C'est pour moi une grande expérience de pouvoir jouer avec elle, car c'est une grande chanteuse, qui surf habilement sur la variété, le jazz, ainsi que de la musique latine.

C'est un régale de l'accompagner.


3) Qu'est ce que Maurane attend d'un batteur en règle générale ?

Maurane est très professionnelle, d’une justesse irréprochable, c'est une chanteuse qui groove et qui ressent très vite si ça le fait ou pas.

Par conséquent, elle attend d'un batteur qu'il puisse faire corps avec la dynamique du texte et que tout soit cohérent.


4) Quel type de travail as-tu fait en amont, avant de jouer avec Maurane ?
Comment se sont passées les répétitions, et combien de temps vous a t'il fallu pour pouvoir partir en tournée ?

Avant de répéter ensemble, nous avons fait individuellement un travail d’écoute.

Nous avons travaillé sur une liste d’une vingtaine de titres que Maurane désirait interpréter.

Un tiers était extrait de son dernier album et le reste était un mélange de chansons plus anciennes issues de son répertoire.

Nous avons le plaisir et la liberté de faire part de nos idées, il faut aussi s’attendre à ce qu’elles ne soient pas forcément retenues à l’arrivée car au final c’est Maurane qui prend les décisions.
Et c’est tout à fait normal.
Mais je trouve cette façon de travailler très agréable, car chacun peut apporter sa pierre à l'édifice.


Après trois semaines de répétitions intensives, nous avons fait les premiers concerts de la sortie de son album « Fais moi une fleur » à Bruxelles et Paris.

5) Comment ce déroule le travaille avec Louis Winsberg ?


Je travaille avec Louis depuis longtemps et je sais qu'il aime bien donner des directives, mais il est très souple et apprécie qu'il y ait un travail collectif lors duquel nous pouvons faire part de nos idées.

C'est très agréable de procéder de cette manière car les résultats sont efficaces et obtenus sans tensions particulières, ce qui peut être le cas avec certains artistes qui pensent, injustement que la création doit passer
par la souffrance.

Une confiance certaine s’installe entre nous et ne peut qu’être bénéfique pour la musique.

6) Tu es, justement,  à la tête de quatre albums qui sont déjà sortis, le cinqième sortira en mars "PANAMERICAN", pourrais-tu nous en parler ?

C'est un album que j'ai enfin pu enregistrer à NewYork, avec des musiciens New-Yorkais de mon choix.

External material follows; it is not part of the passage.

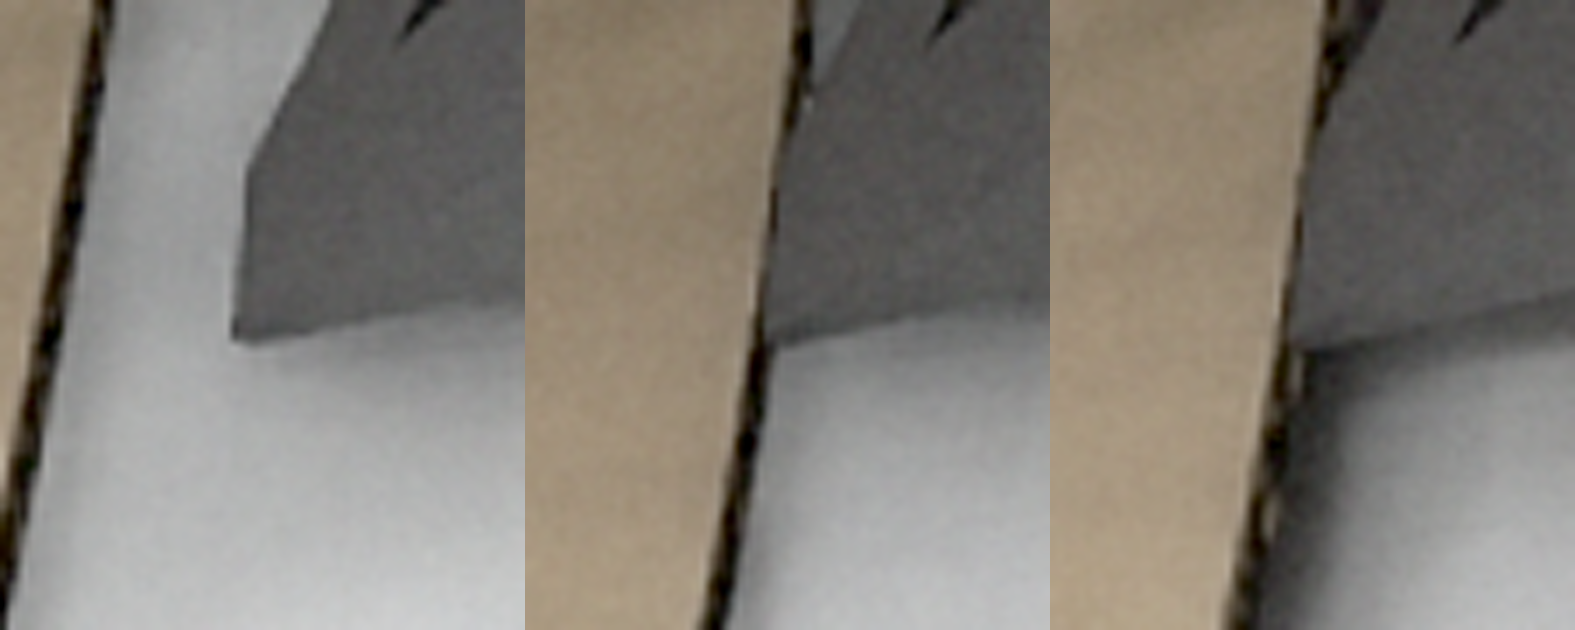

J'avais envie de le faire depuis longtemps, mais à chaque fois je repoussais toujours au prochain album, parce qu'il est vrai que je me sens très bien en France car j'ai toujours enregistré mes projets avec d'excellents musiciens.

C'est aussi à l'initiative de mon agent Reno Di Matteo avec qui je travaille depuis quelques années, qui m’a suggéré de tenter cette expérience qui selon lui ne pouvait qu’être positive.
En effet, puisque j’arrivais à mon cinquième opus, c’était le moment de franchir le cap.

L'idée a fait son chemin, j'ai pris la décision de composer un répertoire et d'aller dans un studio en plein coeur de Brooklyn en compagnie de quatre musiciens de haut vol.

Pour commencer il y avait Jim Beard au piano acoustique, Fender Rhodes entre autres claviers.

C’est un pianiste dont je suis le parcours depuis longtemps et qui est un compositeur exceptionnel, il a accompagné de grands musiciens de Jazz tels que Wayne Shorter ou John Scofield et joues actuellement avec le groupe Mythique Steely Dan.

Il est aussi efficace en tant que sideman que soliste, c'est le pianiste que j’entendais dans ce projet, car je me sentais très proche de son univers, notamment, par apport à ses compositions.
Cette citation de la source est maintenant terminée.